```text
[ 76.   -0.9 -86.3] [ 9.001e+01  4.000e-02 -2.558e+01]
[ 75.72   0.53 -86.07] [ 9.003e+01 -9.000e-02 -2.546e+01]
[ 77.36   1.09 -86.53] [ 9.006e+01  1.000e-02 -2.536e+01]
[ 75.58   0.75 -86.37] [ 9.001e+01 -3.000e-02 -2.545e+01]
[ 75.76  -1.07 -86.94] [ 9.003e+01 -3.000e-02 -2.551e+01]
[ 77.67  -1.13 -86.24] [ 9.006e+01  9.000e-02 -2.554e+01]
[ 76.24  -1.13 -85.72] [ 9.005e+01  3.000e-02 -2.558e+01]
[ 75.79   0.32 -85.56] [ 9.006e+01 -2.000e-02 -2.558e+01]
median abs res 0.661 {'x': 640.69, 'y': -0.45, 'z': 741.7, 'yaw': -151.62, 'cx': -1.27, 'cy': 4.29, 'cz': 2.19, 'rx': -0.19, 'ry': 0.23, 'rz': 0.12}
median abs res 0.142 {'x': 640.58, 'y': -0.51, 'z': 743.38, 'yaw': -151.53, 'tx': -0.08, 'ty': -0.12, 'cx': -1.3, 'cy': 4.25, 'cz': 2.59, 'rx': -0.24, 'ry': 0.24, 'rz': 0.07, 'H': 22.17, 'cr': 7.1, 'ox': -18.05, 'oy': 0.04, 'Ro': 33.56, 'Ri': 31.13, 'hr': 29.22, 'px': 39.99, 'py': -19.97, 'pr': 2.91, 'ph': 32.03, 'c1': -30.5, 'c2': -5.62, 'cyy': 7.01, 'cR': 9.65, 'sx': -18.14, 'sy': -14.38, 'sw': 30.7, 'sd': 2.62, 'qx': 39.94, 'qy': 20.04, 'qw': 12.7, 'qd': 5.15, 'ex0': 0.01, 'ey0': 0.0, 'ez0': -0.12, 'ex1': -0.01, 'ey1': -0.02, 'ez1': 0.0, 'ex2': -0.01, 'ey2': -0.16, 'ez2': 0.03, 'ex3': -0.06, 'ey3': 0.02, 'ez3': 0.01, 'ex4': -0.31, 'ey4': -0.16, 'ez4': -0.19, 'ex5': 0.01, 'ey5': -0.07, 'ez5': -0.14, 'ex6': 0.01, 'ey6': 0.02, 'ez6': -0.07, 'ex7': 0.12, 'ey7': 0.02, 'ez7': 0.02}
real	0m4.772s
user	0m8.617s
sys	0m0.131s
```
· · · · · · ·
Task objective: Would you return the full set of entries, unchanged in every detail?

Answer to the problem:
```text
[ 76.   -0.9 -86.3] [ 9.001e+01  4.000e-02 -2.558e+01]
[ 75.72   0.53 -86.07] [ 9.003e+01 -9.000e-02 -2.546e+01]
[ 77.36   1.09 -86.53] [ 9.006e+01  1.000e-02 -2.536e+01]
[ 75.58   0.75 -86.37] [ 9.001e+01 -3.000e-02 -2.545e+01]
[ 75.76  -1.07 -86.94] [ 9.003e+01 -3.000e-02 -2.551e+01]
[ 77.67  -1.13 -86.24] [ 9.006e+01  9.000e-02 -2.554e+01]
[ 76.24  -1.13 -85.72] [ 9.005e+01  3.000e-02 -2.558e+01]
[ 75.79   0.32 -85.56] [ 9.006e+01 -2.000e-02 -2.558e+01]
median abs res 0.661 {'x': 640.69, 'y': -0.45, 'z': 741.7, 'yaw': -151.62, 'cx': -1.27, 'cy': 4.29, 'cz': 2.19, 'rx': -0.19, 'ry': 0.23, 'rz': 0.12}
median abs res 0.142 {'x': 640.58, 'y': -0.51, 'z': 743.38, 'yaw': -151.53, 'tx': -0.08, 'ty': -0.12, 'cx': -1.3, 'cy': 4.25, 'cz': 2.59, 'rx': -0.24, 'ry': 0.24, 'rz': 0.07, 'H': 22.17, 'cr': 7.1, 'ox': -18.05, 'oy': 0.04, 'Ro': 33.56, 'Ri': 31.13, 'hr': 29.22, 'px': 39.99, 'py': -19.97, 'pr': 2.91, 'ph': 32.03, 'c1': -30.5, 'c2': -5.62, 'cyy': 7.01, 'cR': 9.65, 'sx': -18.14, 'sy': -14.38, 'sw': 30.7, 'sd': 2.62, 'qx': 39.94, 'qy': 20.04, 'qw': 12.7, 'qd': 5.15, 'ex0': 0.01, 'ey0': 0.0, 'ez0': -0.12, 'ex1': -0.01, 'ey1': -0.02, 'ez1': 0.0, 'ex2': -0.01, 'ey2': -0.16, 'ez2': 0.03, 'ex3': -0.06, 'ey3': 0.02, 'ez3': 0.01, 'ex4': -0.31, 'ey4': -0.16, 'ez4': -0.19, 'ex5': 0.01, 'ey5': -0.07, 'ez5': -0.14, 'ex6': 0.01, 'ey6': 0.02, 'ez6': -0.07, 'ex7': 0.12, 'ey7': 0.02, 'ez7': 0.02}
real	0m4.772s
user	0m8.617s
sys	0m0.131s
```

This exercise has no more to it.